The stock went ex-dividend on Friday, April 5, 2024 – one business day before the April 9 record date. Investors who purchase a stock on the ex-dividend date or after are not entitled to this quarterly dividend.
Sandra and Cooper Chen purchased 110 shares of TJX—the parent company of T.J. MAXX, Marshalls, and Home Goods. TJX stock was selling for $71 a share. One year later, they sold the stock for $82 a share. They paid a broker a commission of $11 when they purchased the stock and a commission of $0 when they sold the stock. During the 12-month period the couple owned the stock, TJX paid dividends that totaled $1.18 a share. Calculate the Chen’s total return for this investment.
Note: Do not round intermediate calculations. Round your answer to 2 decimal places.
Total dividend income = Dividend per share × Number of shares
= $1.18 × 110
= $129.80
Total cost of purchase = (Price per share × Number of shares) + Commission
= ($71 × 110) + $11
= $7,821
Total sale proceeds = (Price per share × Number of shares) − Commission
= ($82 × 110) − $0
= $9,020
Total return = Dividends + Capital gain
= $129.80 + ($9,020 − $7,821)
= $1,328.80
Betty Watson purchased 30 shares of Home Depot stock at $228 a share. One year later, she sold the stock for $204 a share. She paid her broker a commission of $0 when she purchased the stock and a commission of $0 when she sold it. During the 12 months she owned the stock, she received total dividends of $228. Calculate Betty’s total return on this investment.
Note: A loss should be indicated with a minus sign.

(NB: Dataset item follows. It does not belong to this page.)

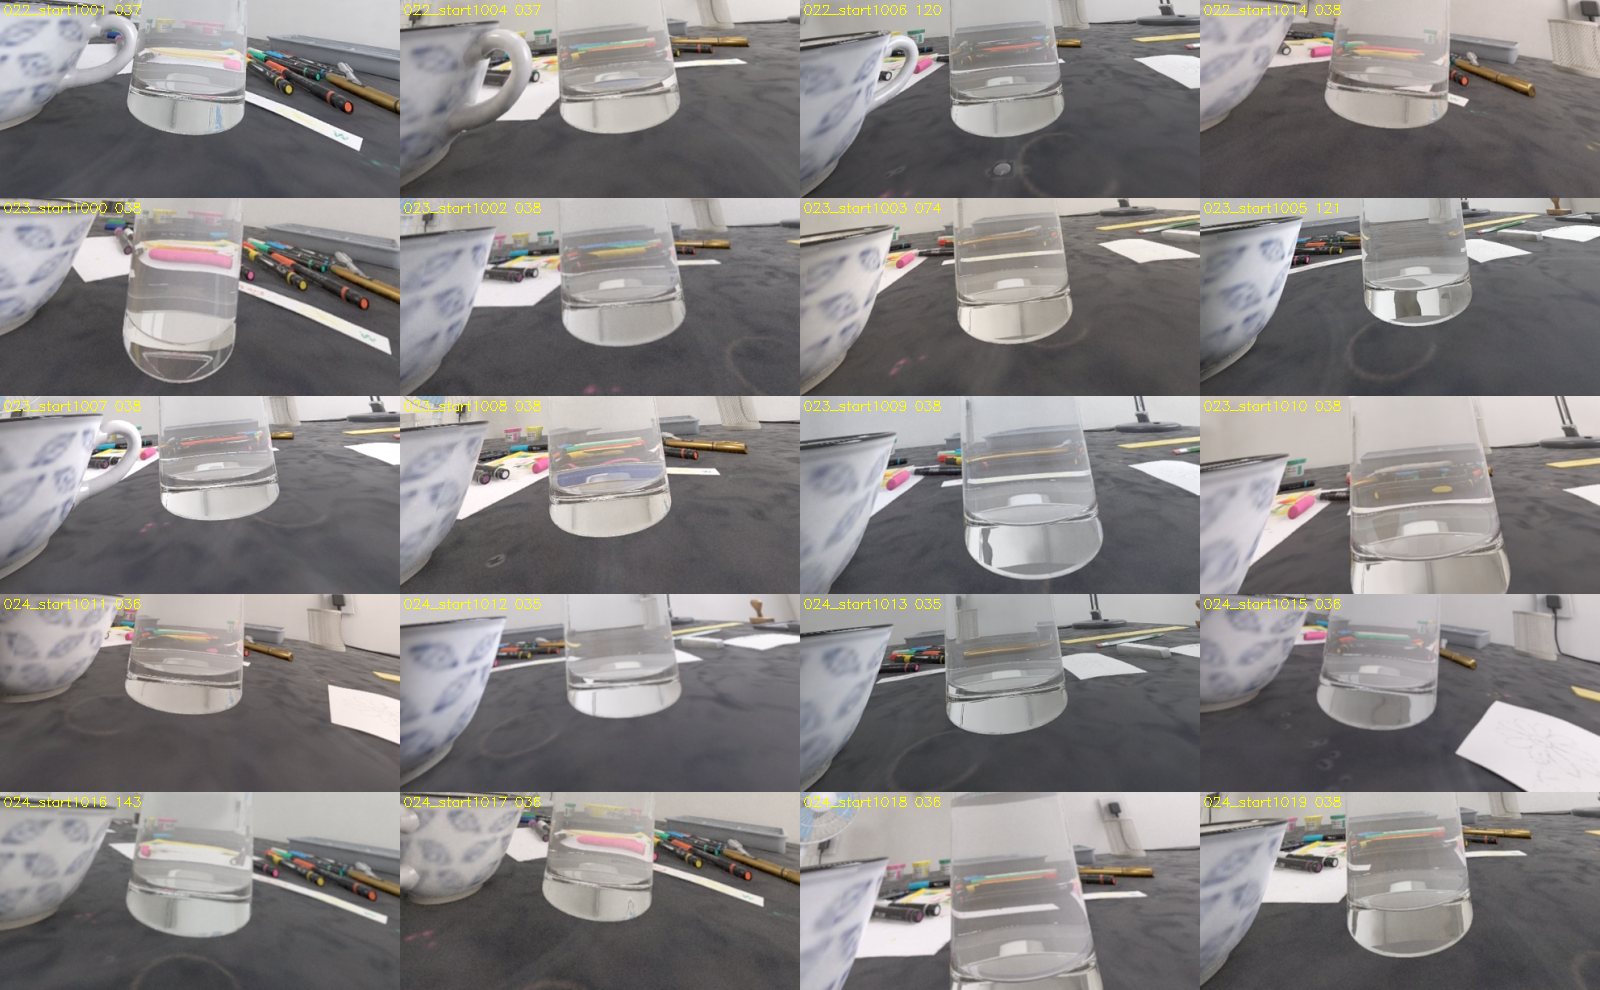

Total cost of purchase = (Price per share × Number of shares) + Commission
= ($228 × 30) + $0
= $6,840
Total sale proceeds = (Price per share × Number of shares) − Commission
= ($204 × 30) − $0
= $6,120
Total return = Dividends + Capital gain
= $228 + ($6,840 − $6,120)
= −$492
In September, the board of directors of Palo Alto Networks—a company that provides cybersecurity solutions worldwide—approved a stock split of 3-for-1. After the split, how many shares of Palo Alto Network’s stock will an investor have if they owned 120 shares before the split?
Post-split shares = Pre-split shares × Split ratio
= 120 × (3 ÷ 1)
= 360
Henry and Linda Noor own stock in Northwest Lending Corporation. Based on information in its annual report, Northwest Lending reported after-tax earnings of $7,400,000 and has issued 3,000,000 shares of common stock. The stock is currently selling for $51 a share.
Calculate the earnings per share for Northwest Lending Corporation.
Note: Round your answer to 2 decimal places.
Calculate the price-earnings (PE) ratio for Northwest Lending Corporation.
Note: Use the rounded earnings per share from part a. Round your answer to 2 decimal places.
Earnings per share = After-tax earnings ÷ Number of shares outstanding
= $7,400,000 ÷ 3,000,000
= $2.47
Price-earnings (PE) ratio = Price per share ÷ Earnings per share
= $51 ÷ $2.47
= 20.65
Analysts who follow Wells Fargo, one of the nation’s largest providers of financial services, estimate that the corporation’s earnings per share will increase from $4.77 in the current year to $5.25 next year.
What is the amount of the increase?
Note: Round your answer to 2 decimal places.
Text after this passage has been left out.